IX. — Il semble bien que le vulgaire ne se doute pas qu’en s’occupant de philosophie comme il convient, on ne fait pas autre chose que de rechercher la mort et l’état qui la suit. S’il en est ainsi, tu reconnaîtras qu’il serait absurde de ne poursuivre durant toute sa vie d’autre but que celui-là et, quand la mort se présente, de se rebeller contre une chose qu’on poursuivait et pratiquait depuis longtemps. »

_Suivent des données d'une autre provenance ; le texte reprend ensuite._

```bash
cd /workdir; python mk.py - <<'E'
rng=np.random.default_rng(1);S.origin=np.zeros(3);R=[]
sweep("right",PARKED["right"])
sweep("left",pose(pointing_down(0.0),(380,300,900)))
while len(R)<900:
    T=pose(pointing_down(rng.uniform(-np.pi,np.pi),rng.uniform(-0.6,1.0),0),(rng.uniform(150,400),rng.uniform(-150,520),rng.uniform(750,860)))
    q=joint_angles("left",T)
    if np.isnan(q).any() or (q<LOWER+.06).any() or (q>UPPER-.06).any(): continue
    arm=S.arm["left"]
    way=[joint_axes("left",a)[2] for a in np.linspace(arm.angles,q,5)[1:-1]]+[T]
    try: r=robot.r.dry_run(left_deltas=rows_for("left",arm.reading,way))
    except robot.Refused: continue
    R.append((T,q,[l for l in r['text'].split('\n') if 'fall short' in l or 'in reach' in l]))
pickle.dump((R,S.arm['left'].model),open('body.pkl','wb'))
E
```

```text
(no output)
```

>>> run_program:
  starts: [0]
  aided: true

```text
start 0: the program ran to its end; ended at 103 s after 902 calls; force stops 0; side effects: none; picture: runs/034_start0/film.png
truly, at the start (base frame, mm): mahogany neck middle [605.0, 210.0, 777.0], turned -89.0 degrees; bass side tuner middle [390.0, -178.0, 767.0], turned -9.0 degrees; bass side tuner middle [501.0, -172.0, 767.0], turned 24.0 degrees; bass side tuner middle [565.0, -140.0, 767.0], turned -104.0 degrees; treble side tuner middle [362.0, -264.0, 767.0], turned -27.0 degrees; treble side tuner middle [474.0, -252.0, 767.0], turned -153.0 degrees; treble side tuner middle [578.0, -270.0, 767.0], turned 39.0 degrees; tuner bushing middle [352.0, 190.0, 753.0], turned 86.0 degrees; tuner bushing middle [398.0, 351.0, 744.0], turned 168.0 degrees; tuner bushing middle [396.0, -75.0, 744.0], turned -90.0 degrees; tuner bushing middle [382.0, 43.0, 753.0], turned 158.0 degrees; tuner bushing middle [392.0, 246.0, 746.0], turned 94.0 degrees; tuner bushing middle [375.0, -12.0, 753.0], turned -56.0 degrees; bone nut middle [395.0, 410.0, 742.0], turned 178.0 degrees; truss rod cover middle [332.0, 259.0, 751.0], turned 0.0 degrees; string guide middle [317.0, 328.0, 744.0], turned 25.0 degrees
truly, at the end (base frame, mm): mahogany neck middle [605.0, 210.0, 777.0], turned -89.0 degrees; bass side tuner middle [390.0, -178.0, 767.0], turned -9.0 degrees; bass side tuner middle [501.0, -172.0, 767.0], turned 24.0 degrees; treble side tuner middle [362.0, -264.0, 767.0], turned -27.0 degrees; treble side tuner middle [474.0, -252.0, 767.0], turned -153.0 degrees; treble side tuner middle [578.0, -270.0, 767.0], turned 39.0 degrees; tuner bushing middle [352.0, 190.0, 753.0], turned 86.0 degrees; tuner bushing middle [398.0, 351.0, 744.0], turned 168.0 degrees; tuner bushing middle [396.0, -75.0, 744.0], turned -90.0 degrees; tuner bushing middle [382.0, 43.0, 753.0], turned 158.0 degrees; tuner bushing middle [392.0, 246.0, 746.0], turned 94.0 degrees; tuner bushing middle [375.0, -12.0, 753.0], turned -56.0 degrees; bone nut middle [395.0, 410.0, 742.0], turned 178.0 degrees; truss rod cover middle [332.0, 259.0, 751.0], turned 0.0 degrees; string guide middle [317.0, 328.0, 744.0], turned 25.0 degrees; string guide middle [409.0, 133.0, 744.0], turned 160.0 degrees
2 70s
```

Sur quoi Simmias s’étant mis à rire : « Par Zeus, Socrate, dit-il, tu m’as fait rire, malgré le peu d’envie que j’en avais tout à l’heure. C’est que je suis persuadé que la plupart des gens, s’ils t’entendaient, croiraient que tu as parfaitement raison de parler ainsi des philosophes, et que les gens de chez nous conviendraient avec toi, et de bon coeur, que réellement les philosophes sont déjà morts et qu’on sait fort bien qu’ils n’ont que ce qu’ils méritent.
— Et ils diraient la vérité, Simmias, sauf en ceci : qu’on sait bien, car ils ne savent pas du tout en quel sens les vrais philosophes sont déjà morts, en quel sens ils méritent de mourir et de quelle mort. Mais parlons entre nous, et envoyons promener ces gens-là. Nous croyons, n’est-ce pas, que la mort est quelque chose ?
— Certainement, dit Simmias, qui prit alors la parole.
— Est-ce autre chose que la séparation de l’âme d’avec le corps ? On est mort, quand le corps, séparé de l’âme, reste seul, à part, avec lui-même, et quand l’âme, séparée du corps, reste seule, à part, avec elle-même. La mort n’est pas autre chose que cela, n’est-ce pas ?
— Non, c’est cela, dit Simmias.
— Vois à présent, mon bon, si tu seras du même avis que moi. Ce que je vais dire nous aidera, je pense, à connaître l’objet de notre examen. Te paraît-il qu’il soit d’un philosophe de rechercher ce qu’on appelle les plaisirs comme ceux du manger et du boire ?
— Pas du tout, Socrate, dit Simmias.
— Et ceux de l’amour ?
— Nullement.
— Et les soins du corps, crois-tu que notre philosophe en fera grand cas ? Crois-tu qu’il tienne à se distinguer par la beauté des habits et des chaussures et par les autres ornements du corps, ou qu’il dédaigne tout cela, à moins qu’une nécessité pressante ne le contraigne à en faire usage ?
— Je crois qu’il le dédaigne, dit-il s’il est véritablement philosophe.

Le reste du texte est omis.